I think we should keep in mind that we in Germany do not ultimately have the power to decide for ourselves whether or not Turkey is important to us. I would like to remind people once again that Turkey is a key country for us. I do not only say that because of the 2.5 million refugees living in Turkey or because there is an agreement on refugees with Turkey. Whoever else stands at this lectern today and says something about Syria, Iraq or Libya must know that ultimately none of these conflicts can be solved unless we have Turkey on board.

That is why I strongly advise that we be critical where necessary, but do not act as if we could somehow do without relations with Turkey because there are contentious issues. Turkey is needed – and we need it too in our endeavours to bring about peace in the Middle East.

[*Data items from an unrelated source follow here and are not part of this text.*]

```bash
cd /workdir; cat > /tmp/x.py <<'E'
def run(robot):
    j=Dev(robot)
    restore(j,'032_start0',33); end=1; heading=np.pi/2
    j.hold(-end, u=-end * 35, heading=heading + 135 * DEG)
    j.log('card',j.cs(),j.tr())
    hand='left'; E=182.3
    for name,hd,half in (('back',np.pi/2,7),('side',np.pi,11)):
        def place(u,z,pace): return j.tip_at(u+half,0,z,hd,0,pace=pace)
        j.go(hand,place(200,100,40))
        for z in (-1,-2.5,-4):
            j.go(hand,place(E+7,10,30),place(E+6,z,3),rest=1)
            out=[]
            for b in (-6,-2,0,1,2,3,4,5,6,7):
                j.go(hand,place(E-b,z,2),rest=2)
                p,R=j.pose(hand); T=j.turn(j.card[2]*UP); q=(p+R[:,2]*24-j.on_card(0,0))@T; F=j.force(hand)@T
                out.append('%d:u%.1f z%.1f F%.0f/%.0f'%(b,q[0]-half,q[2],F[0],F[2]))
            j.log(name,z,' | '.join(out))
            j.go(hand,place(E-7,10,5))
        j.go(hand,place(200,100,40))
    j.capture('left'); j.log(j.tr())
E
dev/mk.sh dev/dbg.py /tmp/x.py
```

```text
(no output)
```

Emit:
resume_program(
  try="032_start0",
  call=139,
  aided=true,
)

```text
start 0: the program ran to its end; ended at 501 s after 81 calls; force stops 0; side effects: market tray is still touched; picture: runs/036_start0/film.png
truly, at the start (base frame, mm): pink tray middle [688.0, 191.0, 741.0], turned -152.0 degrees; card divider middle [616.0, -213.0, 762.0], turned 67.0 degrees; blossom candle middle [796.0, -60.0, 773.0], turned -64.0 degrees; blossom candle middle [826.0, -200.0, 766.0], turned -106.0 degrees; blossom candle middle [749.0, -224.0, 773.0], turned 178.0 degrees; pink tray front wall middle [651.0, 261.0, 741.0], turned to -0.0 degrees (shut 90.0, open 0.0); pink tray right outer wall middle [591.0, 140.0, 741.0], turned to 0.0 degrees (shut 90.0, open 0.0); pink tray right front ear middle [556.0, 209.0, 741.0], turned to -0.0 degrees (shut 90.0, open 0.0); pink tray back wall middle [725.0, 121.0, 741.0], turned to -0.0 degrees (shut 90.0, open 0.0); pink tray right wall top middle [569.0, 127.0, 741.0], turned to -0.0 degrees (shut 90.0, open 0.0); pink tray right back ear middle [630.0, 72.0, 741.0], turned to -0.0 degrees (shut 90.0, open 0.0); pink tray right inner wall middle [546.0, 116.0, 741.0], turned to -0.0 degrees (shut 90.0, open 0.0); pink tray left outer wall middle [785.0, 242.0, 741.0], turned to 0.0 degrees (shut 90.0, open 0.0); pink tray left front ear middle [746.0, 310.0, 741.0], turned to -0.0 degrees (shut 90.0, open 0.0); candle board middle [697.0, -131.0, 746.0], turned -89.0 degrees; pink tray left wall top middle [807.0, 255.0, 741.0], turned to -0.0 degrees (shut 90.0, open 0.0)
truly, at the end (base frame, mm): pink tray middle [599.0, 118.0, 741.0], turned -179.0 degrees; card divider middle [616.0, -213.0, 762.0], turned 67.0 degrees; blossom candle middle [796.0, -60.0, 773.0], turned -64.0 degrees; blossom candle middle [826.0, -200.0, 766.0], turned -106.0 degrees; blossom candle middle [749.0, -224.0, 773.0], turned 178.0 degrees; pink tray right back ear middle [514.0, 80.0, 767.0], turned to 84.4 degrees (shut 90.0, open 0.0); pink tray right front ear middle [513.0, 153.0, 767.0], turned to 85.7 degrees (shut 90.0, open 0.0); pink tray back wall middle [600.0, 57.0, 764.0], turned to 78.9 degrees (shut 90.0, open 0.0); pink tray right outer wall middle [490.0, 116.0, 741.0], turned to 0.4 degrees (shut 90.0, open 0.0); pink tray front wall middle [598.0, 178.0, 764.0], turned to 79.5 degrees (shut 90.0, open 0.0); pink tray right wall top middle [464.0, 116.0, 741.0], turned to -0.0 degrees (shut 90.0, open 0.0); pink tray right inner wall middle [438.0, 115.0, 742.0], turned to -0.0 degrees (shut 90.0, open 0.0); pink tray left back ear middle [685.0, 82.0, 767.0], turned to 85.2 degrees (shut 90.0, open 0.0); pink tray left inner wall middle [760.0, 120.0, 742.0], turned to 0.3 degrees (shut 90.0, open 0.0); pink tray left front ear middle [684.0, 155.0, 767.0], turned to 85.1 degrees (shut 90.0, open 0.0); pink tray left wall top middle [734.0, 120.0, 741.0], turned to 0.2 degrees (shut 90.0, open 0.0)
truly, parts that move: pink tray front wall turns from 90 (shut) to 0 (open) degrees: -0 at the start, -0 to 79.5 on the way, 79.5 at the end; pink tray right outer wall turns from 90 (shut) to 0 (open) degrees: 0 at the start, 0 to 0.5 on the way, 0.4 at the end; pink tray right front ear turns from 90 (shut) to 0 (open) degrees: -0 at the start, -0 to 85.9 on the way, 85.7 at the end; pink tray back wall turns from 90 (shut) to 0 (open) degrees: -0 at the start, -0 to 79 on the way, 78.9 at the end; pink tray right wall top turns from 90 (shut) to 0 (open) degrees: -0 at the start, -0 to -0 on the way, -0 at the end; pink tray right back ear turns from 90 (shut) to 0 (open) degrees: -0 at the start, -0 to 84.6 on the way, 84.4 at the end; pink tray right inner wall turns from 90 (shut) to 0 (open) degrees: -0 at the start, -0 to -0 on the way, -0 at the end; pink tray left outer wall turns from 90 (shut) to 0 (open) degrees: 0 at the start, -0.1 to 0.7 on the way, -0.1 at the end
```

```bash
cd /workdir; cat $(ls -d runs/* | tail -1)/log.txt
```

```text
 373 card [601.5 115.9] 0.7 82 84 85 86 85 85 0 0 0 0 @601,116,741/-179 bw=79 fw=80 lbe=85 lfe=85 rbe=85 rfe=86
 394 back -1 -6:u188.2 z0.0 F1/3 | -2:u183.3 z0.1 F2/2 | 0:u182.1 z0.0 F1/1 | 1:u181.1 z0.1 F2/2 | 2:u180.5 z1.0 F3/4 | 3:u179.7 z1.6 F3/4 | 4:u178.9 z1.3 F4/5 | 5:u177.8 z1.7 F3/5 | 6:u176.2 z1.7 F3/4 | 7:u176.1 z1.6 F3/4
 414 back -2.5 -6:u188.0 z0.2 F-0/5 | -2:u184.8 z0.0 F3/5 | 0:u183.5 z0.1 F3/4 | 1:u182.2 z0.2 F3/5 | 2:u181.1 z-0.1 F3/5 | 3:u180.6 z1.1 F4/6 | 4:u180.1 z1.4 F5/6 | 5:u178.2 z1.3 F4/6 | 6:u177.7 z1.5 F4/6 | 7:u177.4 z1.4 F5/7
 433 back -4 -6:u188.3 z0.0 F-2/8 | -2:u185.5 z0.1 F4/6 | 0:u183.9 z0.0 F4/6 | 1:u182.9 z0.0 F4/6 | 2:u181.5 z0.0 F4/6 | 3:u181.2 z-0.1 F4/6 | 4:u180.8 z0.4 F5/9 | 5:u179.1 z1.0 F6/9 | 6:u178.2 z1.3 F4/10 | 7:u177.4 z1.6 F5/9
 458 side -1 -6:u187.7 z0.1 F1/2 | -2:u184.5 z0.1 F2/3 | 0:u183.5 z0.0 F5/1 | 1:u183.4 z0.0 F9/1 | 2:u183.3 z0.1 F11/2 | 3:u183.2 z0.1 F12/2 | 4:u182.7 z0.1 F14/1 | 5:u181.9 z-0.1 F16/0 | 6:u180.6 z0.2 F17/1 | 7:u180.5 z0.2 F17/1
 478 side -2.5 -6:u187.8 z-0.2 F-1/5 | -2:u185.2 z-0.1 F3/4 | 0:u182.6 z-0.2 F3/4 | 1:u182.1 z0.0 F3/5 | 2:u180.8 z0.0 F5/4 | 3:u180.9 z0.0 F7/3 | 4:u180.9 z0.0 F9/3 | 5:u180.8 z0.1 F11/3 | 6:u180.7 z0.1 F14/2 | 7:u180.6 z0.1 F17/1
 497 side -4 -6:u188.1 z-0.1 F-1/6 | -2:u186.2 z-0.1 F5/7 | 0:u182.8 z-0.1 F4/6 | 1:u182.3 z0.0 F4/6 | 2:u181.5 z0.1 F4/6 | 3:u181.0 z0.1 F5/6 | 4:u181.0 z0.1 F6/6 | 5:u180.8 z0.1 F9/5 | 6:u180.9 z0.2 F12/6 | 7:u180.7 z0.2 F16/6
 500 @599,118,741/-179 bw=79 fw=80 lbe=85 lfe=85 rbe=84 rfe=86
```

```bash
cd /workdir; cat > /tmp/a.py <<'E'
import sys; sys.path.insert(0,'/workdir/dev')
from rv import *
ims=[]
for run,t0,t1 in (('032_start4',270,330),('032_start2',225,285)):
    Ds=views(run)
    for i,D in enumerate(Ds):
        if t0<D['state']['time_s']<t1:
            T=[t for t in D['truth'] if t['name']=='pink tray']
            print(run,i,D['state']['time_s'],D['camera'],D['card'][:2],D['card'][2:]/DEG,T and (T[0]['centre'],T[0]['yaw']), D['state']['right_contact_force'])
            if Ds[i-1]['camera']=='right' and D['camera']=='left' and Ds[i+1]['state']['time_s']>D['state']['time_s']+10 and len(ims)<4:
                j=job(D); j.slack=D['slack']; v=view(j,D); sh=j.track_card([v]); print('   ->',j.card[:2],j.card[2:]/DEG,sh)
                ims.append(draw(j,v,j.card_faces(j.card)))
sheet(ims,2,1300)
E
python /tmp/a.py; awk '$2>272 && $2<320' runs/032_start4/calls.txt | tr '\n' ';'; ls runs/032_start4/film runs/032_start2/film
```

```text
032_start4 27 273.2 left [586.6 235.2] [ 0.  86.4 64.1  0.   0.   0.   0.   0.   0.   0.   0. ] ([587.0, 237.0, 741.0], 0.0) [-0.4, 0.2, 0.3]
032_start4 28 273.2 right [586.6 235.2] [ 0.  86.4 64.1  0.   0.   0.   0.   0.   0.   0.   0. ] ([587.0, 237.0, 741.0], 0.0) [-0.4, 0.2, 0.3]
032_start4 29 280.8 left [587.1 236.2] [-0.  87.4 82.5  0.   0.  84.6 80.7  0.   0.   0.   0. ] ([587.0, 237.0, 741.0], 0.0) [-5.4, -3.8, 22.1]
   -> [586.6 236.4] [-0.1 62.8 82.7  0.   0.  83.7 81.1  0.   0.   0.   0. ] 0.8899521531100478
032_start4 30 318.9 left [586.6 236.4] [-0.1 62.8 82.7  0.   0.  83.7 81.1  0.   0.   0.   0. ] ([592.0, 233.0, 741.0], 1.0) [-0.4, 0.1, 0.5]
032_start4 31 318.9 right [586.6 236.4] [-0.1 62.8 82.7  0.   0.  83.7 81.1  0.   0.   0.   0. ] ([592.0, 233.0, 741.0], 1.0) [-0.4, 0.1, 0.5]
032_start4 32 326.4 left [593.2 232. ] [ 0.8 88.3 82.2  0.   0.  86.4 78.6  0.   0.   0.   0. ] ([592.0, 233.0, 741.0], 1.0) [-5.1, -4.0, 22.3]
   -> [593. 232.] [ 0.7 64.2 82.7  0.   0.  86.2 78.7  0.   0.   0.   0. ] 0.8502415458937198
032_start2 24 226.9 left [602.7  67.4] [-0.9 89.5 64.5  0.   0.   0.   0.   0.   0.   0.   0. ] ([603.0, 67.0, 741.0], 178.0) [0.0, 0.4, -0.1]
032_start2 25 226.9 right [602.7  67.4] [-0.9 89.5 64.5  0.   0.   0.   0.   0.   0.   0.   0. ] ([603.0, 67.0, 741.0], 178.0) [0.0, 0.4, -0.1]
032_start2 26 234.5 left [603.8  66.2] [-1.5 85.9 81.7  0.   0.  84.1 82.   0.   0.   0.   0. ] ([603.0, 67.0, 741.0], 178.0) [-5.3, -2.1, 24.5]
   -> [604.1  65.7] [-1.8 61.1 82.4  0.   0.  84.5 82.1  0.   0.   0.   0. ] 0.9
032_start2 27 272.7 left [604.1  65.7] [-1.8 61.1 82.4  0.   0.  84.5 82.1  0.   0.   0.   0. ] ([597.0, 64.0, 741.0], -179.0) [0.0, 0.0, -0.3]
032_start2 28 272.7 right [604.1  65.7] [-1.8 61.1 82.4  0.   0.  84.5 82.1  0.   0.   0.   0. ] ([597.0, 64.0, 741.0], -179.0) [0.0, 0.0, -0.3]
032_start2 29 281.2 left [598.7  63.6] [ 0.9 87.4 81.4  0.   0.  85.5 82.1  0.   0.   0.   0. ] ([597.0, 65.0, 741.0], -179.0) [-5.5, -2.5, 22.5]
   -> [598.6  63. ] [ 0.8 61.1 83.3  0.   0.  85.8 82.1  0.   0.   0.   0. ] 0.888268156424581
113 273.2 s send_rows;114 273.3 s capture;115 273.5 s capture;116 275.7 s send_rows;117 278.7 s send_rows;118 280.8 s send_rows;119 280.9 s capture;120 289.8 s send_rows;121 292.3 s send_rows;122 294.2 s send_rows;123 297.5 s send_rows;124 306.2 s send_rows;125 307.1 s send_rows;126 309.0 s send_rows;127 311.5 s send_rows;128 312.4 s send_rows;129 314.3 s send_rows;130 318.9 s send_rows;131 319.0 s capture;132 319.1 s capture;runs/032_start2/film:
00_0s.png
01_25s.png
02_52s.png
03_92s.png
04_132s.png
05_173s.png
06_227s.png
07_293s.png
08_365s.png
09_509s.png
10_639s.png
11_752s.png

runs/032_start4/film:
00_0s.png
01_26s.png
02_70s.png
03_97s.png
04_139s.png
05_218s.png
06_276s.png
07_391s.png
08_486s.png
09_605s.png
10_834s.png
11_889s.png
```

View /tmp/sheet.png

Fellow members of this House, you see that the crises continued during the summer recess. In some ways, they may have returned with even greater intensity. From our point of view, crisis diplomacy will definitely remain the bread and butter of our foreign policy work.

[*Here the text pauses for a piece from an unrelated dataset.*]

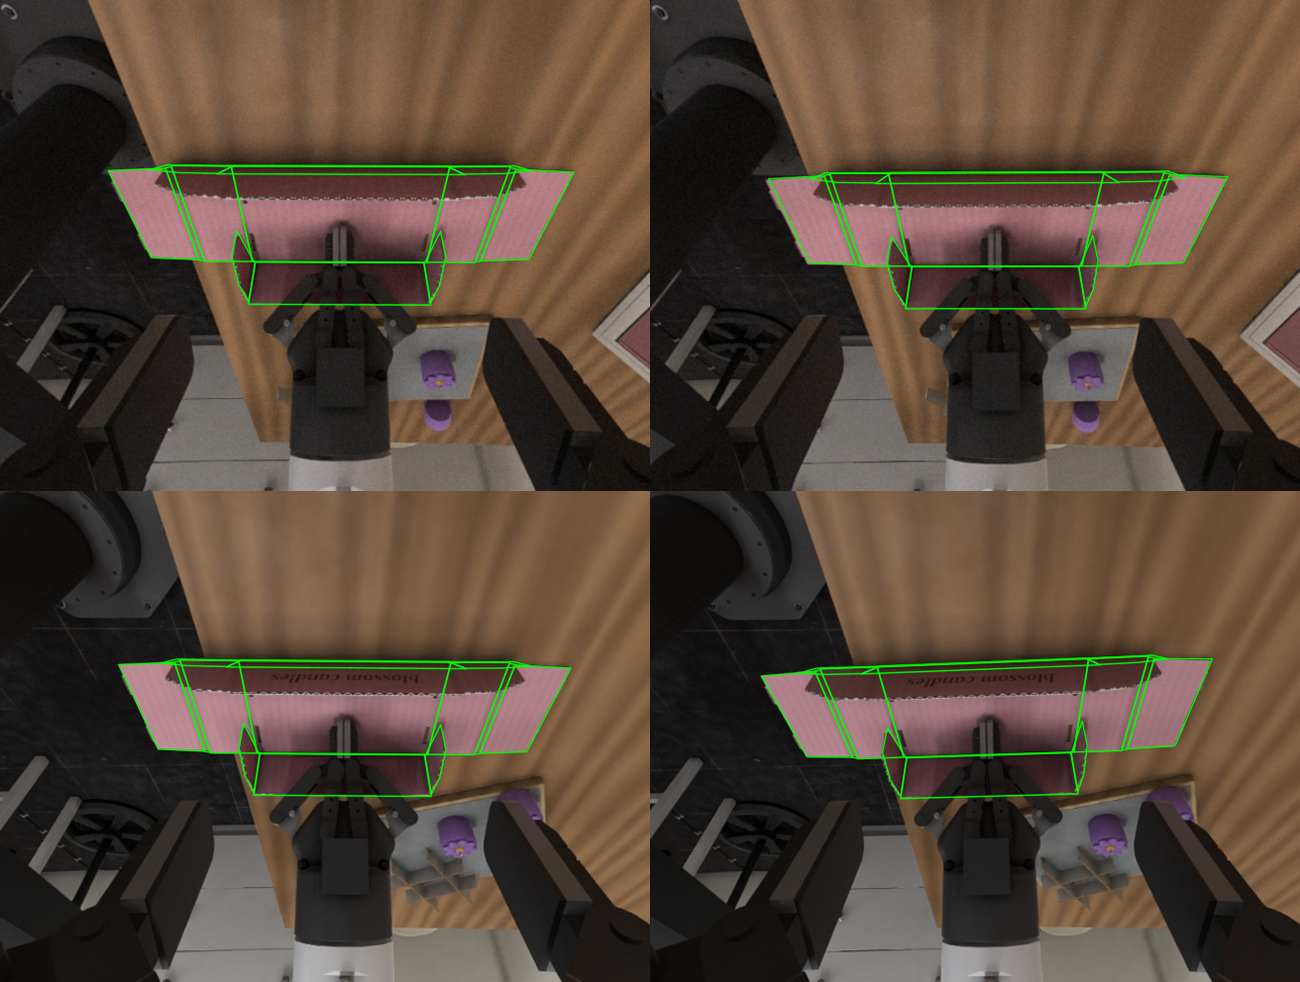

This goes for Syria – I already said a few words about that – and it goes for eastern Ukraine. I will travel to Ukraine once again next week with my French counterpart and talk to my colleagues there about whether and when we will meet again in the Normandy format.

We increased our support in Mali under truly difficult conditions there and in Colombia, my dear Tom Koenigs, we were able to provide some help in ensuring that the peace process not only made progress, but that a good course will now be embarked upon thanks to the signing of the peace agreement. Thank you very much indeed!

In conclusion, I would like to say that when we meet again to discuss the budget and the talks go into greater detail, then it will not always be a matter of discussing the really big solutions or the ultimate idea on ending the war in Syria. Instead, many small steps are usually involved.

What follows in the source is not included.